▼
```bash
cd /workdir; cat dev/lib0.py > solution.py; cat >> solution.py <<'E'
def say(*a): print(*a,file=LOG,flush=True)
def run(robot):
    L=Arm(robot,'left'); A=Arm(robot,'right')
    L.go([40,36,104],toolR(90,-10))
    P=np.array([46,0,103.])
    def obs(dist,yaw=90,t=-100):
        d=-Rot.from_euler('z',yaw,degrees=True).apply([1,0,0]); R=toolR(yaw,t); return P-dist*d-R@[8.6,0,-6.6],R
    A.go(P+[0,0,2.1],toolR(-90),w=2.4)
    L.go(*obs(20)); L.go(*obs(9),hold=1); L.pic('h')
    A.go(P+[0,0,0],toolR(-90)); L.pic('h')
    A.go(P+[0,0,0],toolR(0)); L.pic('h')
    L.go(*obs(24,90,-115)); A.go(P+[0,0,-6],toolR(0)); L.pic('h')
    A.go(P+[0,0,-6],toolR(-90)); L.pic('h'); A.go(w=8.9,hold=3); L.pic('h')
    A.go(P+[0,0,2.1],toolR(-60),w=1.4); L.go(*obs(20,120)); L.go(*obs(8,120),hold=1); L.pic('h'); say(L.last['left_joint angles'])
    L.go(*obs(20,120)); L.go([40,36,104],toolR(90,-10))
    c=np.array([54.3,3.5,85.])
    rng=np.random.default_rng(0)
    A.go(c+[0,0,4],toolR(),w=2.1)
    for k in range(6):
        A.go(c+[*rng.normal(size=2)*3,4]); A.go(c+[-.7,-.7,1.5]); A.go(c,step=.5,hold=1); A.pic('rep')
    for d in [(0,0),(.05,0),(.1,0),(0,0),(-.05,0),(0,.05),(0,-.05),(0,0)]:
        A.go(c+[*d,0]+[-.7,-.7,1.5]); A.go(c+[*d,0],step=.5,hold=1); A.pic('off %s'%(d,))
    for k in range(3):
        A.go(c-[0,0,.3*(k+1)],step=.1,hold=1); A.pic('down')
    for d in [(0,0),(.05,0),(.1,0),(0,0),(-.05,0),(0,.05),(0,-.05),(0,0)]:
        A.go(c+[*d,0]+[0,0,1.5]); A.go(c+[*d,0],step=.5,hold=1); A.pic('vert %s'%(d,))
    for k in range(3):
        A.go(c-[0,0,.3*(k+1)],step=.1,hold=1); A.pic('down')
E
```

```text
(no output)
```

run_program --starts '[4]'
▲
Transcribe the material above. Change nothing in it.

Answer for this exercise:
```bash
cd /workdir; cat dev/lib0.py > solution.py; cat >> solution.py <<'E'
def say(*a): print(*a,file=LOG,flush=True)
def run(robot):
    L=Arm(robot,'left'); A=Arm(robot,'right')
    L.go([40,36,104],toolR(90,-10))
    P=np.array([46,0,103.])
    def obs(dist,yaw=90,t=-100):
        d=-Rot.from_euler('z',yaw,degrees=True).apply([1,0,0]); R=toolR(yaw,t); return P-dist*d-R@[8.6,0,-6.6],R
    A.go(P+[0,0,2.1],toolR(-90),w=2.4)
    L.go(*obs(20)); L.go(*obs(9),hold=1); L.pic('h')
    A.go(P+[0,0,0],toolR(-90)); L.pic('h')
    A.go(P+[0,0,0],toolR(0)); L.pic('h')
    L.go(*obs(24,90,-115)); A.go(P+[0,0,-6],toolR(0)); L.pic('h')
    A.go(P+[0,0,-6],toolR(-90)); L.pic('h'); A.go(w=8.9,hold=3); L.pic('h')
    A.go(P+[0,0,2.1],toolR(-60),w=1.4); L.go(*obs(20,120)); L.go(*obs(8,120),hold=1); L.pic('h'); say(L.last['left_joint angles'])
    L.go(*obs(20,120)); L.go([40,36,104],toolR(90,-10))
    c=np.array([54.3,3.5,85.])
    rng=np.random.default_rng(0)
    A.go(c+[0,0,4],toolR(),w=2.1)
    for k in range(6):
        A.go(c+[*rng.normal(size=2)*3,4]); A.go(c+[-.7,-.7,1.5]); A.go(c,step=.5,hold=1); A.pic('rep')
    for d in [(0,0),(.05,0),(.1,0),(0,0),(-.05,0),(0,.05),(0,-.05),(0,0)]:
        A.go(c+[*d,0]+[-.7,-.7,1.5]); A.go(c+[*d,0],step=.5,hold=1); A.pic('off %s'%(d,))
    for k in range(3):
        A.go(c-[0,0,.3*(k+1)],step=.1,hold=1); A.pic('down')
    for d in [(0,0),(.05,0),(.1,0),(0,0),(-.05,0),(0,.05),(0,-.05),(0,0)]:
        A.go(c+[*d,0]+[0,0,1.5]); A.go(c+[*d,0],step=.5,hold=1); A.pic('vert %s'%(d,))
    for k in range(3):
        A.go(c-[0,0,.3*(k+1)],step=.1,hold=1); A.pic('down')
E
```

```text
(no output)
```

run_program --starts '[4]'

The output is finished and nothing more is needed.